Les collines n’en sont plus là, elles sont loin de tout cela à présent, ainsi libérées de cette camisole de faim et de froid, où la frustration les rendaient folles et incapables de continuer le combat, à moins de finir dans une rigole en contrebas de leurs envies, de leurs idoles, piétinées comme il se doit.
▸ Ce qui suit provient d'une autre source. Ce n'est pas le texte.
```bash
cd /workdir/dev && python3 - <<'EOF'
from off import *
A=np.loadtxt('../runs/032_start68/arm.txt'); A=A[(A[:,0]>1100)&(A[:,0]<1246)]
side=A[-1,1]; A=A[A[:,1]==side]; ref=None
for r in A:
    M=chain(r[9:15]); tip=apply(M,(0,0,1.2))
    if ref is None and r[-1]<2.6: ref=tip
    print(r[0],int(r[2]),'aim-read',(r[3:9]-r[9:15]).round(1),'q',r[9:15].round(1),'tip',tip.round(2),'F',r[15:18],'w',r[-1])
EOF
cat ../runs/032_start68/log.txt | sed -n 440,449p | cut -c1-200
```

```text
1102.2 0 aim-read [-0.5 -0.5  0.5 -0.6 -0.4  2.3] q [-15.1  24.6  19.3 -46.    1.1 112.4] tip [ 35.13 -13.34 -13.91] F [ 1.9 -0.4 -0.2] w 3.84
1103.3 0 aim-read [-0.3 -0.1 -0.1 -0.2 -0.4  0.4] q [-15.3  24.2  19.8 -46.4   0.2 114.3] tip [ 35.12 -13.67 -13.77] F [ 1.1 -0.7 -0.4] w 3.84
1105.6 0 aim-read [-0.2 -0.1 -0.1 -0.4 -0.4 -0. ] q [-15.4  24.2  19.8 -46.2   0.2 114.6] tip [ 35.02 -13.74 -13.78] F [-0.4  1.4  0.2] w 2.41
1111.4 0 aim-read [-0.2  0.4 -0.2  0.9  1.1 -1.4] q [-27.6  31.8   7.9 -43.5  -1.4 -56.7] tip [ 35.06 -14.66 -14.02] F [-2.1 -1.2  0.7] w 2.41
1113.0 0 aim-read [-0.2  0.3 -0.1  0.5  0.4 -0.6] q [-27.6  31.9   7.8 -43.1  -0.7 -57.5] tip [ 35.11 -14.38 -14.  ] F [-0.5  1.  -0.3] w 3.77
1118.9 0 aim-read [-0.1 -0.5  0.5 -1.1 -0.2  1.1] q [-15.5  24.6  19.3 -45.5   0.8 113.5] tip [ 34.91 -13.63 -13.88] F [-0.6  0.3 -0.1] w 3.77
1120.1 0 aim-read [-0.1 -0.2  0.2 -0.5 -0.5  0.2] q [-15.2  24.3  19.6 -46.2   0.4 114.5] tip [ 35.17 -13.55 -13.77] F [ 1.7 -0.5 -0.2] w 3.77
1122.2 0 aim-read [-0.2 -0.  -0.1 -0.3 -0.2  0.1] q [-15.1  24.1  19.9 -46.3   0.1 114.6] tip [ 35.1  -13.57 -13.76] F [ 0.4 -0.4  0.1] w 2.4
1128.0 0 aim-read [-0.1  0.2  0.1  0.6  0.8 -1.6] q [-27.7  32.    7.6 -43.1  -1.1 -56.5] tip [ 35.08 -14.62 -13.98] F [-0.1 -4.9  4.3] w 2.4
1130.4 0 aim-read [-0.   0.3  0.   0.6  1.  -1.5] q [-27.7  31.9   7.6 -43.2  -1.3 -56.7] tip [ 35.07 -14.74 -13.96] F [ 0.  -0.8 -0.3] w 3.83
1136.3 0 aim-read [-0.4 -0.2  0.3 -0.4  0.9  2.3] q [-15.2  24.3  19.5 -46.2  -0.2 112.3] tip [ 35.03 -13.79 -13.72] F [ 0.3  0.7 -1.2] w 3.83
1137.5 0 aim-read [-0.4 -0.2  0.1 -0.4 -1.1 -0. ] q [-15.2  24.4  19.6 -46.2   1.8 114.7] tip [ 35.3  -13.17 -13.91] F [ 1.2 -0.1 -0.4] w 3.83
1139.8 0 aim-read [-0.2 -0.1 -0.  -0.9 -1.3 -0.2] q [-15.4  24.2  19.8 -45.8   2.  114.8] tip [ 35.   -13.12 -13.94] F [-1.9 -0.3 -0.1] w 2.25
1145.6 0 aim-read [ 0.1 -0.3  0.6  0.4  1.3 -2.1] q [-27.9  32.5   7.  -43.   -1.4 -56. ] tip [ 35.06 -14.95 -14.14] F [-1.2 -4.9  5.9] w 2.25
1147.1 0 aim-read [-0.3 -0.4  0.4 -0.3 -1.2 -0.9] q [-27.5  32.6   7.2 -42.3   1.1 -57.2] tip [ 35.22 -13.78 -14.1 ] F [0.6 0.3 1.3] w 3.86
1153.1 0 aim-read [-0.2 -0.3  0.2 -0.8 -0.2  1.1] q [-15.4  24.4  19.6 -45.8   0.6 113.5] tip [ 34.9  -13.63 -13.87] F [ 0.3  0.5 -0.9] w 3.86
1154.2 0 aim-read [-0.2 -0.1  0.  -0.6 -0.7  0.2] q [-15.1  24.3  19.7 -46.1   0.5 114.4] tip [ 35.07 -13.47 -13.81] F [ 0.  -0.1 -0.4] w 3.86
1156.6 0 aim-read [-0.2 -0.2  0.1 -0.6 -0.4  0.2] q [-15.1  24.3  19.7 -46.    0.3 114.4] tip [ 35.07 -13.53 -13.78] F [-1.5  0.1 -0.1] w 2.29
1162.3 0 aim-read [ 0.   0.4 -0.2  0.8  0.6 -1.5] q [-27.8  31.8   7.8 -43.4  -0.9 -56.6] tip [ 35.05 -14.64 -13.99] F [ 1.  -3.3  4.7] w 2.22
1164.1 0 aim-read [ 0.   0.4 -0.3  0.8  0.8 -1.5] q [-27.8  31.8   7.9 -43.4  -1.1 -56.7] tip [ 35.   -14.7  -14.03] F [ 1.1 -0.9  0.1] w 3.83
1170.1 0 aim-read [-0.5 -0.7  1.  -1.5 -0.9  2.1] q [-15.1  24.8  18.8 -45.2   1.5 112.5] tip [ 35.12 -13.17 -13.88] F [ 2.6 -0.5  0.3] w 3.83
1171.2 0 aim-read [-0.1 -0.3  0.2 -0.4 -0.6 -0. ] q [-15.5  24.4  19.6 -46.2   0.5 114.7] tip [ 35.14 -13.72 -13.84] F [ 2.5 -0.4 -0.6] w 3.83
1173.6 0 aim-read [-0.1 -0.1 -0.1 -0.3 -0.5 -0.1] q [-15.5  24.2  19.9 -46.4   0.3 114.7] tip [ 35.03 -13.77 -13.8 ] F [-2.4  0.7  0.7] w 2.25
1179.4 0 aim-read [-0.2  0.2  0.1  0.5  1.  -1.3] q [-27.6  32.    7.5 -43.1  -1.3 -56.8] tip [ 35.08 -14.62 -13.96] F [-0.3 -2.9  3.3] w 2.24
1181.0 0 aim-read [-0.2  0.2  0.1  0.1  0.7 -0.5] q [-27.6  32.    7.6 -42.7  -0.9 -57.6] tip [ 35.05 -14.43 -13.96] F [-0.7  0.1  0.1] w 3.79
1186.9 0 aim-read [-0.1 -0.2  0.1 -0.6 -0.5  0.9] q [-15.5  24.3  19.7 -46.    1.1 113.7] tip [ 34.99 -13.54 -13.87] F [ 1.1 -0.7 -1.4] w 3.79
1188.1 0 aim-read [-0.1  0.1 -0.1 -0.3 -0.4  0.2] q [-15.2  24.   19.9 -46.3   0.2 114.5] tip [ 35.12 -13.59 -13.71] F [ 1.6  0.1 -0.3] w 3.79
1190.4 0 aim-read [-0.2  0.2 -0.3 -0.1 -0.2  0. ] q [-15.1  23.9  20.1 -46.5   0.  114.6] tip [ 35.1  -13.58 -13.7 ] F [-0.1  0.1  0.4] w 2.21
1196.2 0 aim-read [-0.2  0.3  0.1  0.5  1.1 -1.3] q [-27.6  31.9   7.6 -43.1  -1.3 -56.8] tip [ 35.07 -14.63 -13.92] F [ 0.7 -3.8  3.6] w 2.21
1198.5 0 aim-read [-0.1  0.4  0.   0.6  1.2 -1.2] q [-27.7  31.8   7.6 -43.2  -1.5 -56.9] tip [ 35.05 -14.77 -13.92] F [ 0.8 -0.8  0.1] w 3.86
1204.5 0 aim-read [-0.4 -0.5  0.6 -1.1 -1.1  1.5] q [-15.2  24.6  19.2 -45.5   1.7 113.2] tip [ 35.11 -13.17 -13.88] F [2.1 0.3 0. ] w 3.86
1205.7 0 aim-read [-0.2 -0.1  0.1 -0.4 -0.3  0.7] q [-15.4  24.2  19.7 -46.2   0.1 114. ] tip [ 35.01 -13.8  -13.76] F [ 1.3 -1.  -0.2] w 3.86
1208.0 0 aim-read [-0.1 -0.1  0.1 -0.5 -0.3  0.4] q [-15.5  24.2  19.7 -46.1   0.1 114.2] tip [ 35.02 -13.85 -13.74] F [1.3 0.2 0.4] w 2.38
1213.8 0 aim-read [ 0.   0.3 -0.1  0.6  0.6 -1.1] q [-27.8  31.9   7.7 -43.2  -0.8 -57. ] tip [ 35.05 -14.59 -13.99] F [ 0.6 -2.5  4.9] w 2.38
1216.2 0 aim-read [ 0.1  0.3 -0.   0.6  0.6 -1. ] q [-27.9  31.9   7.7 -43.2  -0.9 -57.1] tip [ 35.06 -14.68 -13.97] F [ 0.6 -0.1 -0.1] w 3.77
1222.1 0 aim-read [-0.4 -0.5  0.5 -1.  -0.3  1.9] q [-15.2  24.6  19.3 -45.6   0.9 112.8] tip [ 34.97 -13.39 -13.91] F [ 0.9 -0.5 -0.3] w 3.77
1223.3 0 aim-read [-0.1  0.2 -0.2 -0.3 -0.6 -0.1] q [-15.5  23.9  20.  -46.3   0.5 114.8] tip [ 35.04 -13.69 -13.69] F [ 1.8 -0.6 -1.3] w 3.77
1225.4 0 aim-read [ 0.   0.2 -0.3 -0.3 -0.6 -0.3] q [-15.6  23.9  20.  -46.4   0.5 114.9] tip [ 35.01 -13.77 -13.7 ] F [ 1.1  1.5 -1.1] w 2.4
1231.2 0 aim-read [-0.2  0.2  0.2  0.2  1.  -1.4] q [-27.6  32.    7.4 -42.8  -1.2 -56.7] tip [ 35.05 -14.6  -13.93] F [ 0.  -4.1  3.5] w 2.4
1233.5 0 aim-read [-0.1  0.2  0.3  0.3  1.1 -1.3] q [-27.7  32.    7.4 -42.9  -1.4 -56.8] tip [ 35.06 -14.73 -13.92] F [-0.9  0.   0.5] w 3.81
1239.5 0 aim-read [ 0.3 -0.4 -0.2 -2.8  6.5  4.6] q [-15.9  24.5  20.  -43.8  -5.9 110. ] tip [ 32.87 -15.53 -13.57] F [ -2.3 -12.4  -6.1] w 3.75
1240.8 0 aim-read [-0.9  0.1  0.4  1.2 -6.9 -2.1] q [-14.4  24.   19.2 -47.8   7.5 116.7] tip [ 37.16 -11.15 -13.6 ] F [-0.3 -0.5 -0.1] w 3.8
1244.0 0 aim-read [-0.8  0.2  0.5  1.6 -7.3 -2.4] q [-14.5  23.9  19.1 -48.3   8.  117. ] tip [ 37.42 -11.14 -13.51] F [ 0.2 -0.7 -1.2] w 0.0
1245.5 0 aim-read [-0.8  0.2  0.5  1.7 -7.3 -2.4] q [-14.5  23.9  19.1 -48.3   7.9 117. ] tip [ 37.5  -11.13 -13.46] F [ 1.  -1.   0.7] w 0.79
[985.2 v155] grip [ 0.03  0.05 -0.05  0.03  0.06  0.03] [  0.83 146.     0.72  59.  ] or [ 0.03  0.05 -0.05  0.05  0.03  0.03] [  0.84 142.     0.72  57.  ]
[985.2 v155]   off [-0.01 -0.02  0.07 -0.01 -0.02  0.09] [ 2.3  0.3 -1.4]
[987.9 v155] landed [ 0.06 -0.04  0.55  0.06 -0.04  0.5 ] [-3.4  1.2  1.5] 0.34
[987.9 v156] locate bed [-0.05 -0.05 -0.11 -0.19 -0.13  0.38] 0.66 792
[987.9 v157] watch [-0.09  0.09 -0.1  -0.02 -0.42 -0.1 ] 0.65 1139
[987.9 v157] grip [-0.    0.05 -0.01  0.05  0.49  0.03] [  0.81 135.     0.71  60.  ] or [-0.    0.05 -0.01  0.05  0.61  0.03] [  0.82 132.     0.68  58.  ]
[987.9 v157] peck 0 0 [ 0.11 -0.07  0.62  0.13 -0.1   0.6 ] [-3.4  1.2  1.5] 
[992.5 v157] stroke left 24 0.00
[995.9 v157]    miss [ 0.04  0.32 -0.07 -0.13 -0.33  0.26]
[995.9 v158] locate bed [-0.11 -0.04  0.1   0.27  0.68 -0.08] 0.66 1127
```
Elles ont su trouver la force de partir, de s’offrir le luxe de retrouver le désir, l’énergie de continuer à rire, plutôt que de se dessécher et de mourir, dans une rivalité sans pitié et sans avenir. Elles ont compris bien avant tout le monde que la vie est comme une ronde, joyeuse, infinie, à donner le tournis, et non pas ce microcosme riquiqui, qui ne laisse que plaies, bosses et soupirs gris.

 

Les collines n’ont plus à redouter l’avenir, à faire le dos rond et se retenir de gémir. Elles ont pris la bonne décision : celle de partir vers de nouveaux horizons qui ont tout à offrir, le plaisir, l’émotion et la chance de voir rejaillir les projets, les pulsions de désir et la projection vers l’avenir. Elles ne sont plus statiques, immobiles, coincées, mais bien heureuses et libérées d’avoir osé franchir le pas tant convoité :

Gagner leur liberté,

Retrouver leur dignité

S’offrir le monde à partager.

 

Il n’est pas donné à chacun de naître à un nouveau destin. Il n’est pas si courant de s’autoriser de redevenir un enfant ; alors, que ces collines nous montrent la voie :

La gloire et la justesse d’être soi.